Receive Instrument without Notice of a Valid Defense
A recipient of a negotiable instrument cannot become a holder in due course if she is aware (or has “reason to know”) that there are some valid defenses that the payor may assert against payment of the instrument. Remember, status as holder in due course would insulate the holder against these defenses. Valid defenses of the payor against payment of the instrument may include: Overdue - If the instrument has a stated time for payment and that time or date has passed, it is overdue. Dishonored - If the instrument has been presented for payment and is dishonored. Default on Collateral Instrument - This generally arises when the instrument is issued as part of a series of transactions. Knowledge of an uncured default in another instrument issued as part of the same series is notice of a valid defense. Instrument is Altered, Forged, or Incomplete - An unauthorized alteration, unauthorized filling in of an incomplete instrument, or a forgery of an instrument is a valid defense against payment. Notice of these defenses may be actual or constructive. That is, if the name signed on the instrument is wrong or incorrect, this could be considered constructive notice of a valid defense. Notice of Claims or Disputes - A valid defense includes when a third party has a claim to the instrument or there is a dispute between the original parties to the instrument. This places the risk on the maker or drawer responsible for creating the incomplete instrument. The UCC specifically excludes a list of individuals from HDC status based upon the manner in which they became holder of the instrument. Judgment creditors, bulk instrument purchasers, and heirs inheriting the instrument, for example, do not qualify as HDCs. For further written and video explanation, discussion and practice questions, see Receive an instrument without notice of a valid defense?
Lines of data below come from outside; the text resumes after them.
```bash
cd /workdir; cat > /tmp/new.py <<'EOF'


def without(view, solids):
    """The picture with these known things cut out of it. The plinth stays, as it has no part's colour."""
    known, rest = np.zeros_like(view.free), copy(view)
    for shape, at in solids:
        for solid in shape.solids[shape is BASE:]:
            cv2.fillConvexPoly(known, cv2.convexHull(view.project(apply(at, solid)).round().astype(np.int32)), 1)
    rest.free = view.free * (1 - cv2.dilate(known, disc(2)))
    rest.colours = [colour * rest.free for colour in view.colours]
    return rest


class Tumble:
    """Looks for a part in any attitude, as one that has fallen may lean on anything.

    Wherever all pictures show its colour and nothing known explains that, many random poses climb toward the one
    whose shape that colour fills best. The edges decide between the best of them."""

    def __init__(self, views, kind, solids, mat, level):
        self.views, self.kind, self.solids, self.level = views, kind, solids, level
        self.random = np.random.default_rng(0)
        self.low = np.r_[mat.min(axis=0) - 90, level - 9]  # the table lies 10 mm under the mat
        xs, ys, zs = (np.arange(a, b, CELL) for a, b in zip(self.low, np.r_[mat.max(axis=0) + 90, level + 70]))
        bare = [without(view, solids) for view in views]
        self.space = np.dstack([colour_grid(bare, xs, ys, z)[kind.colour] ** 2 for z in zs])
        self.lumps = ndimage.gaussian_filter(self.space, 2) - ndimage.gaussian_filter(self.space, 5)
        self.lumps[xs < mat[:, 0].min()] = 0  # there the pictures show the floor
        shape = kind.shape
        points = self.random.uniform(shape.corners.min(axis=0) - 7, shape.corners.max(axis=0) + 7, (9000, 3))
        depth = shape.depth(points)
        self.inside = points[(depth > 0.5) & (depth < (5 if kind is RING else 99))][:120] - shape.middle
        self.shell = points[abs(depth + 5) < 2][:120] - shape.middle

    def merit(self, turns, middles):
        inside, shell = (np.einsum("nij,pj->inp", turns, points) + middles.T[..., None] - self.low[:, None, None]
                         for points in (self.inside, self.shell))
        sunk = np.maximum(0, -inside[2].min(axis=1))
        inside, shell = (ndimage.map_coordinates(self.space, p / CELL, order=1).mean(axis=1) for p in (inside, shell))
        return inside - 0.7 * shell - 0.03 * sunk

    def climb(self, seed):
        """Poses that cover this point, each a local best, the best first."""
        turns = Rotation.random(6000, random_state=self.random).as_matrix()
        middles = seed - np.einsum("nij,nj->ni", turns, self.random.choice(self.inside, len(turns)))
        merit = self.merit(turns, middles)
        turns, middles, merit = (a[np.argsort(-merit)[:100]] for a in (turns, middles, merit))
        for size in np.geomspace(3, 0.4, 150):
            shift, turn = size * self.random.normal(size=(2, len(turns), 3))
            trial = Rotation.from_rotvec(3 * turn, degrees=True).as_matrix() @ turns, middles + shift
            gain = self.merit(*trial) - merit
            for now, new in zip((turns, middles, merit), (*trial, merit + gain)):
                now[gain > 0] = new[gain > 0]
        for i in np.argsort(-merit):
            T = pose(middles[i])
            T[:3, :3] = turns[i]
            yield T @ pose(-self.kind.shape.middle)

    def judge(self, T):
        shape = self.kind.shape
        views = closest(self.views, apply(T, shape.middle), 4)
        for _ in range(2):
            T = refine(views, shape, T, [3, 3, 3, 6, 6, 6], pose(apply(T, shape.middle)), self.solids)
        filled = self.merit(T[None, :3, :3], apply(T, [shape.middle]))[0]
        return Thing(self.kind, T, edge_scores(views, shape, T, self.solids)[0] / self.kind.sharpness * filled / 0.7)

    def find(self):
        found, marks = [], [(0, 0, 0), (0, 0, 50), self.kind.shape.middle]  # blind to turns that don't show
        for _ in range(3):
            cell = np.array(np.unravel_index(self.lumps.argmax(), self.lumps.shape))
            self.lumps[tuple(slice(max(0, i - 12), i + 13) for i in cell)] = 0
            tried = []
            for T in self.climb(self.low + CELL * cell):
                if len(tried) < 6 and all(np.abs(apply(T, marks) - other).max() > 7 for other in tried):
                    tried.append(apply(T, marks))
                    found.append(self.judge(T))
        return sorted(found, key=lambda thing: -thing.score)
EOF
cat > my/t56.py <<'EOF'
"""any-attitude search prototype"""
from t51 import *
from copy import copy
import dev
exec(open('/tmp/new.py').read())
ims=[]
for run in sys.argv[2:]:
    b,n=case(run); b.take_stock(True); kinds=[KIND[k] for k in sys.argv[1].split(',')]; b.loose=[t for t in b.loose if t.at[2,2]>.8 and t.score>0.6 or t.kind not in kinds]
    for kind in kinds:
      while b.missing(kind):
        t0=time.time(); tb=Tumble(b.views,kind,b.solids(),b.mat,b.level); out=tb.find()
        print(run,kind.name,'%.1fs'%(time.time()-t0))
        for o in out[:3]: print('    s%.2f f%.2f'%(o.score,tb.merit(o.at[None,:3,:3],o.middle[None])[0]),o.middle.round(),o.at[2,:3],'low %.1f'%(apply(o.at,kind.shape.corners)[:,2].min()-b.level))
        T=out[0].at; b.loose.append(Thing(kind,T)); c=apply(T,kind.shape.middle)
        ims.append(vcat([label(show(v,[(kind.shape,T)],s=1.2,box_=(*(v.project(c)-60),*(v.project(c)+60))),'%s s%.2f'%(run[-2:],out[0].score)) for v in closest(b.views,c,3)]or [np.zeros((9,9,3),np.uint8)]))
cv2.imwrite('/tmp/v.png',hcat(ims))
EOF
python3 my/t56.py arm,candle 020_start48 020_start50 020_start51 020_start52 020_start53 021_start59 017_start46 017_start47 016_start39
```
Effect of “Discharge” of Underlying Obligation
Negotiable instruments are generally created as consideration in a contract between two parties. That is, there is a contractual relationship (known as the underlying agreement) between the original creator (issuer) and recipient (issuee and holder) of the negotiable instrument. If the parties to the underlying agreement fail to carry out their obligations, it may affect the ability of a holder to later enforce the instrument against the payor. This is because the holder (as transferee) receives the same rights and the transferor. She also is subject to any defenses the payor may have against the issuee with regard to the underlying contract. A HDC, however, is not subject to the payor’s personal defenses to payment of the instrument. Pursuant to the above-stated rules, discharge of either party from her obligations under the contract giving rise to the negotiable instrument may serve as a defense to the payor having to pay the instrument. Discharge of the underlying obligation does not, however, affect the payment rights of a HDC who takes the instrument without notice of the discharge. While notice of discharge of the underlying obligation does not constitute “notice of a valid defense”, it may affect the HDC’s right to seek payment against the payor if the HDC received the instrument with knowledge of the underlying discharge. For further written and video explanation, discussion and practice questions, see How does discharge of the "underlying obligation" affect a holder in due course?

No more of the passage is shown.